CEO Paul Sagan: No, actually, I was very pleased with the results. What we said last year – in the first half of the year is, we were surprised at how fast the market was accelerating. I think if you look at our guidance this year it was for some pretty bold growth. If you look at the mid range, it’s almost 45% revenue growth and now that we reported a quarter almost a third of the way through the year, we still feel very comfortable that we’re going to see what I think is exceptionally strong growth off of a large number last year and even stronger expansion on the bottom line. So, no, I don’t see anything fundamentally different and extremely pleased with the performance. I think that some people may have gotten very comfortable with the fact that we kept beating the guidance early last year and decided well, that’s just the way the world works and we kept saying over and over again, we used the same methodology. We’re conservative, we’re trying to understand what’s going on in our business, we moved the guidance up very strongly that part of last year because we had confidence in the numbers, and we continue to have confidence in the numbers and people should listen really carefully to what we say.

Analyst (Also kept anonymous to avoid unnecessary embarrassment, even though given the prior question it might serve her well to be publicly embarrassed): Okay. And then if I can just follow-up on Todd’s question, so this is the first quarter in six quarters you haven’t been over the high end of guidance for the quarter. And I heard what you just said about you say over and over you can’t keep beating and raising. I’m wondering was there any disappointment for you internally in this quarter and did anything change between the time you gave guidance in January when presumably some of the prices on the renewals in December were set and the current time...

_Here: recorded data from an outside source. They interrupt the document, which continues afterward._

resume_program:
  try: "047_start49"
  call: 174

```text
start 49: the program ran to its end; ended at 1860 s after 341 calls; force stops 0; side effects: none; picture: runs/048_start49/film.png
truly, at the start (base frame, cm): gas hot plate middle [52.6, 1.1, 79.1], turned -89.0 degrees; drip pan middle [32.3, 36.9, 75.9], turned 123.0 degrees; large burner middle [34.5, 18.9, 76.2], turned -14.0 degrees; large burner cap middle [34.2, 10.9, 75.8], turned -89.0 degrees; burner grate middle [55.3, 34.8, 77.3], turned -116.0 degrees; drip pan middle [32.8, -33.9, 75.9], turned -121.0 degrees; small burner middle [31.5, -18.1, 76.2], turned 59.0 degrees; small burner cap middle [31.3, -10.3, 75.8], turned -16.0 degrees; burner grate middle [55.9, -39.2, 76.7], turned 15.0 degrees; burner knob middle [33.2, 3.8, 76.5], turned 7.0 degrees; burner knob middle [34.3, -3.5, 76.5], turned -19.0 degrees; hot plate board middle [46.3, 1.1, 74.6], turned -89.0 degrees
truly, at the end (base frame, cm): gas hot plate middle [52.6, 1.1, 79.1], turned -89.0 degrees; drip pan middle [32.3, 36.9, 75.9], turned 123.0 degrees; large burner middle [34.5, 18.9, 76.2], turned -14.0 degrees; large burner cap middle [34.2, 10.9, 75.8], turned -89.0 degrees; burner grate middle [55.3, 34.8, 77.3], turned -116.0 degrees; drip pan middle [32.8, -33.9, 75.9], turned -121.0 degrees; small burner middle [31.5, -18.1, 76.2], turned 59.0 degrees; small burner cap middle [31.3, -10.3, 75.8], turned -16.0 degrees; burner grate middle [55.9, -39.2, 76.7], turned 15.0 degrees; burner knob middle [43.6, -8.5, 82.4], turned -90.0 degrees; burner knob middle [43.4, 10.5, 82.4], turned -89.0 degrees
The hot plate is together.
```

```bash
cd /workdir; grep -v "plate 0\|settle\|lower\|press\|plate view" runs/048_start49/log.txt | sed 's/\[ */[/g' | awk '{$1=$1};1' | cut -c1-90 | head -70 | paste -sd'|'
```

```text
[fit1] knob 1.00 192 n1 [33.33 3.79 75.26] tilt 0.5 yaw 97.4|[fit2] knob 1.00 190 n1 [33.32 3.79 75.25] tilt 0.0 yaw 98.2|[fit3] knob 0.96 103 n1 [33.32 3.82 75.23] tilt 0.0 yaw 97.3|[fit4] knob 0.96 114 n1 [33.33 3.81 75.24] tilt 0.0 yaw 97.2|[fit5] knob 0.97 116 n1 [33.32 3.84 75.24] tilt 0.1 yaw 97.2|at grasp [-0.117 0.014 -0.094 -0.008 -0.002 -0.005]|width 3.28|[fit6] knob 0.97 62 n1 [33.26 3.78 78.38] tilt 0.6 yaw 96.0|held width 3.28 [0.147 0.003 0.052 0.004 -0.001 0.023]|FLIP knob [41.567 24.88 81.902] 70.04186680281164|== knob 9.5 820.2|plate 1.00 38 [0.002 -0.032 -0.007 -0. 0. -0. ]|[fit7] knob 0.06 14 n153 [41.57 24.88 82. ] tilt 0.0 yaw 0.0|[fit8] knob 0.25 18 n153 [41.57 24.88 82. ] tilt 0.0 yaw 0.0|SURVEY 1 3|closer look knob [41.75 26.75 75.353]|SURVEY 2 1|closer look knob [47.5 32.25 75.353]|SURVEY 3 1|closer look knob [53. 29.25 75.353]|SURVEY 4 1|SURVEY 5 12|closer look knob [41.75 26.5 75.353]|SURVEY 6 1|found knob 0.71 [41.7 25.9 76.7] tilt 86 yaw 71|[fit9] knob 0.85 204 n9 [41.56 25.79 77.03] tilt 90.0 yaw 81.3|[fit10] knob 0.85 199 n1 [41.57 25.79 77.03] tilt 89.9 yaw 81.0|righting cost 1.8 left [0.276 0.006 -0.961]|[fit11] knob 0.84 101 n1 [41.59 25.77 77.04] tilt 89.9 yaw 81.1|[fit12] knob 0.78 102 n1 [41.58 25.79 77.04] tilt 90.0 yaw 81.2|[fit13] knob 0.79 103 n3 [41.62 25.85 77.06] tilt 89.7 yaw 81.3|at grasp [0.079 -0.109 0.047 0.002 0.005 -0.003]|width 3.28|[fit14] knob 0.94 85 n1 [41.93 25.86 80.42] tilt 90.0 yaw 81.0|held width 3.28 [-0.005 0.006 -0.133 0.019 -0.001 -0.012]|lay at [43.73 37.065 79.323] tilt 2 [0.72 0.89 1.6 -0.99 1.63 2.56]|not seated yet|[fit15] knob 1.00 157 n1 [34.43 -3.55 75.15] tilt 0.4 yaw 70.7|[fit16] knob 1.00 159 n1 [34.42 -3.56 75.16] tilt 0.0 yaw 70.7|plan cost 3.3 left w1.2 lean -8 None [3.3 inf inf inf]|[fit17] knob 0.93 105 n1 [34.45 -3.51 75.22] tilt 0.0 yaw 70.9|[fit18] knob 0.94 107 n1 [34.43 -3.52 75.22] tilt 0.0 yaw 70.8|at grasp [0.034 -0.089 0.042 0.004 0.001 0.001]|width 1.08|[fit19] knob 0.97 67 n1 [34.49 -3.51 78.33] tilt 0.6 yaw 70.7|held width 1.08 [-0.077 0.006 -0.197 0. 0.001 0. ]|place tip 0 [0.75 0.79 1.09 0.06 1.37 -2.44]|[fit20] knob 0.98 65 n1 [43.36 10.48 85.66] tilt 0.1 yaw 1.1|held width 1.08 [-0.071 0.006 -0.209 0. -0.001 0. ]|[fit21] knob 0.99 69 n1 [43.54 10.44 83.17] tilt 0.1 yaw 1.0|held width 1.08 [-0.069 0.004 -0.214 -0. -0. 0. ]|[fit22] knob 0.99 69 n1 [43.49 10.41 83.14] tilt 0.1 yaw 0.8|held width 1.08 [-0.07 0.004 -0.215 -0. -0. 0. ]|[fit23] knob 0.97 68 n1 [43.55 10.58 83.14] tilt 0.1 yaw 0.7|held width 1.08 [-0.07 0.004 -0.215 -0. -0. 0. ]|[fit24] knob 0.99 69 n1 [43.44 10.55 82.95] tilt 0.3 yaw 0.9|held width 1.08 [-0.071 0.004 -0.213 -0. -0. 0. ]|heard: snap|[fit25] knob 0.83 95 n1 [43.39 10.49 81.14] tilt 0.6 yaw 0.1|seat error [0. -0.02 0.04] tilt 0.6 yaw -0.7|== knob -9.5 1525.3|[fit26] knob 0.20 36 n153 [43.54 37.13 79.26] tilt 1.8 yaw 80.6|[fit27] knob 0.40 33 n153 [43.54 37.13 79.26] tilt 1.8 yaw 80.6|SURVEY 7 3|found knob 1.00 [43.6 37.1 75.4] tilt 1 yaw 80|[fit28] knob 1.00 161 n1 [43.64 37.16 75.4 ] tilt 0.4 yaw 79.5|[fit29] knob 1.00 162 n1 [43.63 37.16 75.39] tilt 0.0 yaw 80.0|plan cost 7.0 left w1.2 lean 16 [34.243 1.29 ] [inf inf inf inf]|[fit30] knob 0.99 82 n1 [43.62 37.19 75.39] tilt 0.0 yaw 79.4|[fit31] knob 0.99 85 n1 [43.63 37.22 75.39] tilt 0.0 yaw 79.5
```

CEO Paul Sagan: Let me stop you right there. No, we always tell you exactly what we think is going to happen. We got some very pleasant surprises last year and we explained why the phenomenon that we thought was going on that we then captured in our guidance going forward. We gave what we thought was accurate guidance and actually we came in exactly there, so were very pleased. In fact I’d like to be exactly right on it, like to give you an exact dollar and exact penny number and then hit it because it says we can understand everything that’s going on in our business. We came in near the high end of the range. I thought it was a very strong quarter and we continue to be very optimistic about the year.

In my humble opinion, the two borderline demented questions you read above encapsulate the reason why the stock is down $12 in five days, and why I’m back into the stock and hoping for lower prices still to get even longer. Who says analysts cannot hand us some good opportunities.


Editors' Note: Both the Author and several HAFN Affiliates own AKAM.